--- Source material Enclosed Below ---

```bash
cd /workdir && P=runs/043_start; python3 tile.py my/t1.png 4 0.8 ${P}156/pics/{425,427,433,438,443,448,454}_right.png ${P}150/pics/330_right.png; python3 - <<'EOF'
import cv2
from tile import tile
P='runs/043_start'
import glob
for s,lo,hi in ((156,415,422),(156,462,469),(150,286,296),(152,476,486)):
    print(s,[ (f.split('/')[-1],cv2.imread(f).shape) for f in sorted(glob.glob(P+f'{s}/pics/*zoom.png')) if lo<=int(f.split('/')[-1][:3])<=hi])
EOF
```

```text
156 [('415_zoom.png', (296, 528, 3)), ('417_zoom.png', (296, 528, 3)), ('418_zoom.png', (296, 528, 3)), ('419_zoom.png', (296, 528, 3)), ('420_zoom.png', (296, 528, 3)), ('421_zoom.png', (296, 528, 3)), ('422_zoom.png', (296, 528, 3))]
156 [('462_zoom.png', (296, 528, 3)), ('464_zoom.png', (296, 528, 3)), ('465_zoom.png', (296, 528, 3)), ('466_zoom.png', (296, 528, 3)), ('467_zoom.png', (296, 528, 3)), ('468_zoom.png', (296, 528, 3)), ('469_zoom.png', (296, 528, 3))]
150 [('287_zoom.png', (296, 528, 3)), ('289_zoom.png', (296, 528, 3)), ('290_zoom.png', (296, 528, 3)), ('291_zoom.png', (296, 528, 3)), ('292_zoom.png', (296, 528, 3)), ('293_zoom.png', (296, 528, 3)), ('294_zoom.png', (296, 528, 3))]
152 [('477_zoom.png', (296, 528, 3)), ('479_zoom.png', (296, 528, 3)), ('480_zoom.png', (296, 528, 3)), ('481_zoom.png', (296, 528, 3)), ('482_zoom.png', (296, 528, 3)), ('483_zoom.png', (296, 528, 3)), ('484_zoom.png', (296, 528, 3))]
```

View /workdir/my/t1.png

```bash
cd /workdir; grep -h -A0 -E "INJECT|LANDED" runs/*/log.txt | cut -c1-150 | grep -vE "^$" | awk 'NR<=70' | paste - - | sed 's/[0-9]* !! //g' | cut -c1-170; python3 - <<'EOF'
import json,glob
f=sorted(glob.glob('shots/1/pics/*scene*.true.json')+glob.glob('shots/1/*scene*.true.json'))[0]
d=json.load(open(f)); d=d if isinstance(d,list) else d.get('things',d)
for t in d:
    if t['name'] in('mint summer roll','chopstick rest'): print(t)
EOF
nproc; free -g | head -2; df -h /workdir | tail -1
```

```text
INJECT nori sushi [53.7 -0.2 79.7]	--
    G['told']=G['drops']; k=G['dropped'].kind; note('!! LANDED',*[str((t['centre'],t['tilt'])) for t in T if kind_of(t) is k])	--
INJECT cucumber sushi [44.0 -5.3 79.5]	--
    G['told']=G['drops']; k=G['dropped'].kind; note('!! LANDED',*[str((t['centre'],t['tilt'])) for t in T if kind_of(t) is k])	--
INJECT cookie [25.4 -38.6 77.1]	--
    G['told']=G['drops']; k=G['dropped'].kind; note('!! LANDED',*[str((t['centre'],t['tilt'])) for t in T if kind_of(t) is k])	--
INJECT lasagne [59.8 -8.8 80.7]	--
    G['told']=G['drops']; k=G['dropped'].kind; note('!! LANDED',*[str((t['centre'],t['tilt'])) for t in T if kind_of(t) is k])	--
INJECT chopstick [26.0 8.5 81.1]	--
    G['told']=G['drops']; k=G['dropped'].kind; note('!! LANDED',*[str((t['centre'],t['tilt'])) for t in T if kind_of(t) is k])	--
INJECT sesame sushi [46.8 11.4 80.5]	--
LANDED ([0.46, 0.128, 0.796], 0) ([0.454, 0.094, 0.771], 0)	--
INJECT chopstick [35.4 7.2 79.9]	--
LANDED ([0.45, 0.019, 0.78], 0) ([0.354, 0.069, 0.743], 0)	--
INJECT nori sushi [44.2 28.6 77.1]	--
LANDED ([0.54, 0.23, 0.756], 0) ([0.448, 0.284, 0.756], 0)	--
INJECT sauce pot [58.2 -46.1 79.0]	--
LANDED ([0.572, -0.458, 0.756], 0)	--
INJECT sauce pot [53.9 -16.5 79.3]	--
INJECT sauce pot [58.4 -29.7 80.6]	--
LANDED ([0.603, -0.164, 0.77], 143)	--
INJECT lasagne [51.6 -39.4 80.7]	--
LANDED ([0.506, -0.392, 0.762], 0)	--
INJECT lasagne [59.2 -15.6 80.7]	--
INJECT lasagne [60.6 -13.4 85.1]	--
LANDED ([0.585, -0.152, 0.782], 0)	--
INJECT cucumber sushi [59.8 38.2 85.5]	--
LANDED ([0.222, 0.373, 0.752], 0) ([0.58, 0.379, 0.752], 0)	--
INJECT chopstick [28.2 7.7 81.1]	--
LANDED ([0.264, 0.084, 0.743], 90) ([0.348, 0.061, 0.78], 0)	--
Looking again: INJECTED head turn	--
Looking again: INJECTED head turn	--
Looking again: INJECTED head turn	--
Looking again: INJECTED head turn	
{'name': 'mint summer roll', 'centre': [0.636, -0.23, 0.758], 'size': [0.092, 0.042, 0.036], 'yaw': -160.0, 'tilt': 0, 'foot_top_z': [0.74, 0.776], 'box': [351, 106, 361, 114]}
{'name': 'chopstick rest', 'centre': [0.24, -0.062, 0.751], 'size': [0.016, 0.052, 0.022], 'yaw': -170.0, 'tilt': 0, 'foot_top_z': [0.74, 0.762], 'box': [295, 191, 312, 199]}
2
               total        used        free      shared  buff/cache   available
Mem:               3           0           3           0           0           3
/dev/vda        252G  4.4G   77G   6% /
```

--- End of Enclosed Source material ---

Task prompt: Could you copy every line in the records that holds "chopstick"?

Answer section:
    if t['name'] in('mint summer roll','chopstick rest'): print(t)
INJECT chopstick [26.0 8.5 81.1]	--
INJECT chopstick [35.4 7.2 79.9]	--
INJECT chopstick [28.2 7.7 81.1]	--
{'name': 'chopstick rest', 'centre': [0.24, -0.062, 0.751], 'size': [0.016, 0.052, 0.022], 'yaw': -170.0, 'tilt': 0, 'foot_top_z': [0.74, 0.762], 'box': [295, 191, 312, 199]}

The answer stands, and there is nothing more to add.